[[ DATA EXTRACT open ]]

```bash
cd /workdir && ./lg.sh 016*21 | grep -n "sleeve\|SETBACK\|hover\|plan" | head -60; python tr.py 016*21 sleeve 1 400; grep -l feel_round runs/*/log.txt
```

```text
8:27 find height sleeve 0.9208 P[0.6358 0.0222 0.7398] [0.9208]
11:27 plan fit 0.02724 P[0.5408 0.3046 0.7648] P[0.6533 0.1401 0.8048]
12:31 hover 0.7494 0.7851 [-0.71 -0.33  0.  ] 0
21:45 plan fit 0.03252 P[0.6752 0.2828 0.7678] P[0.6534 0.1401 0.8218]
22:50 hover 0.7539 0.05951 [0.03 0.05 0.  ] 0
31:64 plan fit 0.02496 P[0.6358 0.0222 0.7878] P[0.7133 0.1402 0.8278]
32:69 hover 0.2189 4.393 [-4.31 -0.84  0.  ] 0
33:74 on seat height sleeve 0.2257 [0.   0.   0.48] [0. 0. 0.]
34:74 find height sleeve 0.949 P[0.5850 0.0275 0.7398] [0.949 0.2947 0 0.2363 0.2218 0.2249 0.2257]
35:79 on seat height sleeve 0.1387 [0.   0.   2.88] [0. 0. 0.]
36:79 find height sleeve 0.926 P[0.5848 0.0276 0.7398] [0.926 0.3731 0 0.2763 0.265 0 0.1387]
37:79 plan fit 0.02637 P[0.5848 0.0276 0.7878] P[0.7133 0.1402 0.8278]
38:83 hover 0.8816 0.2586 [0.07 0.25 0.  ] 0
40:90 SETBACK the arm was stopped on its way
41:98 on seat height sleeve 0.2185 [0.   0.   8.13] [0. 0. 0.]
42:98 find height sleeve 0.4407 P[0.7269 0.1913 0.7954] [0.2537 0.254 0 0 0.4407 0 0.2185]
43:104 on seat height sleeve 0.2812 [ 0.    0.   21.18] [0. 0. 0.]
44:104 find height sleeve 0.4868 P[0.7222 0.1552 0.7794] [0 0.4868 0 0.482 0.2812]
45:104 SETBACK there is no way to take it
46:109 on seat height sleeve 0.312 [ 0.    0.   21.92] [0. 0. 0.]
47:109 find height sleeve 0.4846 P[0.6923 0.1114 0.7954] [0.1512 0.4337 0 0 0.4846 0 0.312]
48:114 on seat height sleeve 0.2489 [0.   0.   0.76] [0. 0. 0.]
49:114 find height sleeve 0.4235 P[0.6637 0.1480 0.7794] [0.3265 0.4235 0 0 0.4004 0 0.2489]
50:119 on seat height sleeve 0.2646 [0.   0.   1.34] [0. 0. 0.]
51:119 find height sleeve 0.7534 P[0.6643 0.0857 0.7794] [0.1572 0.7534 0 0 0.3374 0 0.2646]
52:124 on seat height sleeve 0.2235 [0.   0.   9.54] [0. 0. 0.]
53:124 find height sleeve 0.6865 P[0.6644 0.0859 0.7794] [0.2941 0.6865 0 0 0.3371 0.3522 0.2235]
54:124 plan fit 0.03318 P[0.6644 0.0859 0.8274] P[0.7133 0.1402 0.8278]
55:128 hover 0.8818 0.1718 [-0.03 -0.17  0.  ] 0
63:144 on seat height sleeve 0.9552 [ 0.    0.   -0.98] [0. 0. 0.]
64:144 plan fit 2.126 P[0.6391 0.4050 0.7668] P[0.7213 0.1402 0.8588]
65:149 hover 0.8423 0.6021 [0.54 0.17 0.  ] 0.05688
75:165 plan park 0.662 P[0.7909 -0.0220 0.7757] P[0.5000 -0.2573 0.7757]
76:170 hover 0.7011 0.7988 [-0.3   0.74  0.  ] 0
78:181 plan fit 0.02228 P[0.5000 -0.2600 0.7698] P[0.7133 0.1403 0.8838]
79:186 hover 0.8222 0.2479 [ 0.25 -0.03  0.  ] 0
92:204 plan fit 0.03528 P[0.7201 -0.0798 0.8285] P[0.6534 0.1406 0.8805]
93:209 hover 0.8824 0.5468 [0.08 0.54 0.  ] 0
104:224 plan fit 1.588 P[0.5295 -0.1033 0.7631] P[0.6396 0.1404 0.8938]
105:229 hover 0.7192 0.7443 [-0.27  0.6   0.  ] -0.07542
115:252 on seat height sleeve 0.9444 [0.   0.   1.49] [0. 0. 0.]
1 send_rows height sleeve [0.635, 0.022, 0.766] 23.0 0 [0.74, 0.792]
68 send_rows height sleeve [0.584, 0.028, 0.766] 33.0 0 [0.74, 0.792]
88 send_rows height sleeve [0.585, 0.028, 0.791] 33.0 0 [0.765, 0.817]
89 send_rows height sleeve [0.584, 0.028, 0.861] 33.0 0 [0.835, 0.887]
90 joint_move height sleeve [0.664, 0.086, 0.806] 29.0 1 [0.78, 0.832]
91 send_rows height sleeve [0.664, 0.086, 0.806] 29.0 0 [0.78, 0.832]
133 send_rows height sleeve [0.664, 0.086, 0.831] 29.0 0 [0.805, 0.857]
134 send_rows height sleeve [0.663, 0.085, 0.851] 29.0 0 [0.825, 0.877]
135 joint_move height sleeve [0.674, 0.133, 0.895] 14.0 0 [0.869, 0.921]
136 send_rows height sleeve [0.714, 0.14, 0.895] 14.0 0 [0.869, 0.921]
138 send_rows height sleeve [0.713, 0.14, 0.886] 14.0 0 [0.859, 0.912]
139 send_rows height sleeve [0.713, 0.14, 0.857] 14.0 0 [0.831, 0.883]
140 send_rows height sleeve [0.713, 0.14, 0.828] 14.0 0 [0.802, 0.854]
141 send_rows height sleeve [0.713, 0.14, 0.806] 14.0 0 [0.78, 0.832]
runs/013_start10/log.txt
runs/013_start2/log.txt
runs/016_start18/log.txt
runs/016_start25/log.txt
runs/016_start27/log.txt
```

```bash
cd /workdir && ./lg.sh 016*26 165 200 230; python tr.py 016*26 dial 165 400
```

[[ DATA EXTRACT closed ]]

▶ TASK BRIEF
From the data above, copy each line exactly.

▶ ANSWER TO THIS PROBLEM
```bash
cd /workdir && ./lg.sh 016*21 | grep -n "sleeve\|SETBACK\|hover\|plan" | head -60; python tr.py 016*21 sleeve 1 400; grep -l feel_round runs/*/log.txt
```

```text
8:27 find height sleeve 0.9208 P[0.6358 0.0222 0.7398] [0.9208]
11:27 plan fit 0.02724 P[0.5408 0.3046 0.7648] P[0.6533 0.1401 0.8048]
12:31 hover 0.7494 0.7851 [-0.71 -0.33  0.  ] 0
21:45 plan fit 0.03252 P[0.6752 0.2828 0.7678] P[0.6534 0.1401 0.8218]
22:50 hover 0.7539 0.05951 [0.03 0.05 0.  ] 0
31:64 plan fit 0.02496 P[0.6358 0.0222 0.7878] P[0.7133 0.1402 0.8278]
32:69 hover 0.2189 4.393 [-4.31 -0.84  0.  ] 0
33:74 on seat height sleeve 0.2257 [0.   0.   0.48] [0. 0. 0.]
34:74 find height sleeve 0.949 P[0.5850 0.0275 0.7398] [0.949 0.2947 0 0.2363 0.2218 0.2249 0.2257]
35:79 on seat height sleeve 0.1387 [0.   0.   2.88] [0. 0. 0.]
36:79 find height sleeve 0.926 P[0.5848 0.0276 0.7398] [0.926 0.3731 0 0.2763 0.265 0 0.1387]
37:79 plan fit 0.02637 P[0.5848 0.0276 0.7878] P[0.7133 0.1402 0.8278]
38:83 hover 0.8816 0.2586 [0.07 0.25 0.  ] 0
40:90 SETBACK the arm was stopped on its way
41:98 on seat height sleeve 0.2185 [0.   0.   8.13] [0. 0. 0.]
42:98 find height sleeve 0.4407 P[0.7269 0.1913 0.7954] [0.2537 0.254 0 0 0.4407 0 0.2185]
43:104 on seat height sleeve 0.2812 [ 0.    0.   21.18] [0. 0. 0.]
44:104 find height sleeve 0.4868 P[0.7222 0.1552 0.7794] [0 0.4868 0 0.482 0.2812]
45:104 SETBACK there is no way to take it
46:109 on seat height sleeve 0.312 [ 0.    0.   21.92] [0. 0. 0.]
47:109 find height sleeve 0.4846 P[0.6923 0.1114 0.7954] [0.1512 0.4337 0 0 0.4846 0 0.312]
48:114 on seat height sleeve 0.2489 [0.   0.   0.76] [0. 0. 0.]
49:114 find height sleeve 0.4235 P[0.6637 0.1480 0.7794] [0.3265 0.4235 0 0 0.4004 0 0.2489]
50:119 on seat height sleeve 0.2646 [0.   0.   1.34] [0. 0. 0.]
51:119 find height sleeve 0.7534 P[0.6643 0.0857 0.7794] [0.1572 0.7534 0 0 0.3374 0 0.2646]
52:124 on seat height sleeve 0.2235 [0.   0.   9.54] [0. 0. 0.]
53:124 find height sleeve 0.6865 P[0.6644 0.0859 0.7794] [0.2941 0.6865 0 0 0.3371 0.3522 0.2235]
54:124 plan fit 0.03318 P[0.6644 0.0859 0.8274] P[0.7133 0.1402 0.8278]
55:128 hover 0.8818 0.1718 [-0.03 -0.17  0.  ] 0
63:144 on seat height sleeve 0.9552 [ 0.    0.   -0.98] [0. 0. 0.]
64:144 plan fit 2.126 P[0.6391 0.4050 0.7668] P[0.7213 0.1402 0.8588]
65:149 hover 0.8423 0.6021 [0.54 0.17 0.  ] 0.05688
75:165 plan park 0.662 P[0.7909 -0.0220 0.7757] P[0.5000 -0.2573 0.7757]
76:170 hover 0.7011 0.7988 [-0.3   0.74  0.  ] 0
78:181 plan fit 0.02228 P[0.5000 -0.2600 0.7698] P[0.7133 0.1403 0.8838]
79:186 hover 0.8222 0.2479 [ 0.25 -0.03  0.  ] 0
92:204 plan fit 0.03528 P[0.7201 -0.0798 0.8285] P[0.6534 0.1406 0.8805]
93:209 hover 0.8824 0.5468 [0.08 0.54 0.  ] 0
104:224 plan fit 1.588 P[0.5295 -0.1033 0.7631] P[0.6396 0.1404 0.8938]
105:229 hover 0.7192 0.7443 [-0.27  0.6   0.  ] -0.07542
115:252 on seat height sleeve 0.9444 [0.   0.   1.49] [0. 0. 0.]
1 send_rows height sleeve [0.635, 0.022, 0.766] 23.0 0 [0.74, 0.792]
68 send_rows height sleeve [0.584, 0.028, 0.766] 33.0 0 [0.74, 0.792]
88 send_rows height sleeve [0.585, 0.028, 0.791] 33.0 0 [0.765, 0.817]
89 send_rows height sleeve [0.584, 0.028, 0.861] 33.0 0 [0.835, 0.887]
90 joint_move height sleeve [0.664, 0.086, 0.806] 29.0 1 [0.78, 0.832]
91 send_rows height sleeve [0.664, 0.086, 0.806] 29.0 0 [0.78, 0.832]
133 send_rows height sleeve [0.664, 0.086, 0.831] 29.0 0 [0.805, 0.857]
134 send_rows height sleeve [0.663, 0.085, 0.851] 29.0 0 [0.825, 0.877]
135 joint_move height sleeve [0.674, 0.133, 0.895] 14.0 0 [0.869, 0.921]
136 send_rows height sleeve [0.714, 0.14, 0.895] 14.0 0 [0.869, 0.921]
138 send_rows height sleeve [0.713, 0.14, 0.886] 14.0 0 [0.859, 0.912]
139 send_rows height sleeve [0.713, 0.14, 0.857] 14.0 0 [0.831, 0.883]
140 send_rows height sleeve [0.713, 0.14, 0.828] 14.0 0 [0.802, 0.854]
141 send_rows height sleeve [0.713, 0.14, 0.806] 14.0 0 [0.78, 0.832]
runs/013_start10/log.txt
runs/013_start2/log.txt
runs/016_start18/log.txt
runs/016_start25/log.txt
runs/016_start27/log.txt
```

```bash
cd /workdir && ./lg.sh 016*26 165 200 230; python tr.py 016*26 dial 165 400
```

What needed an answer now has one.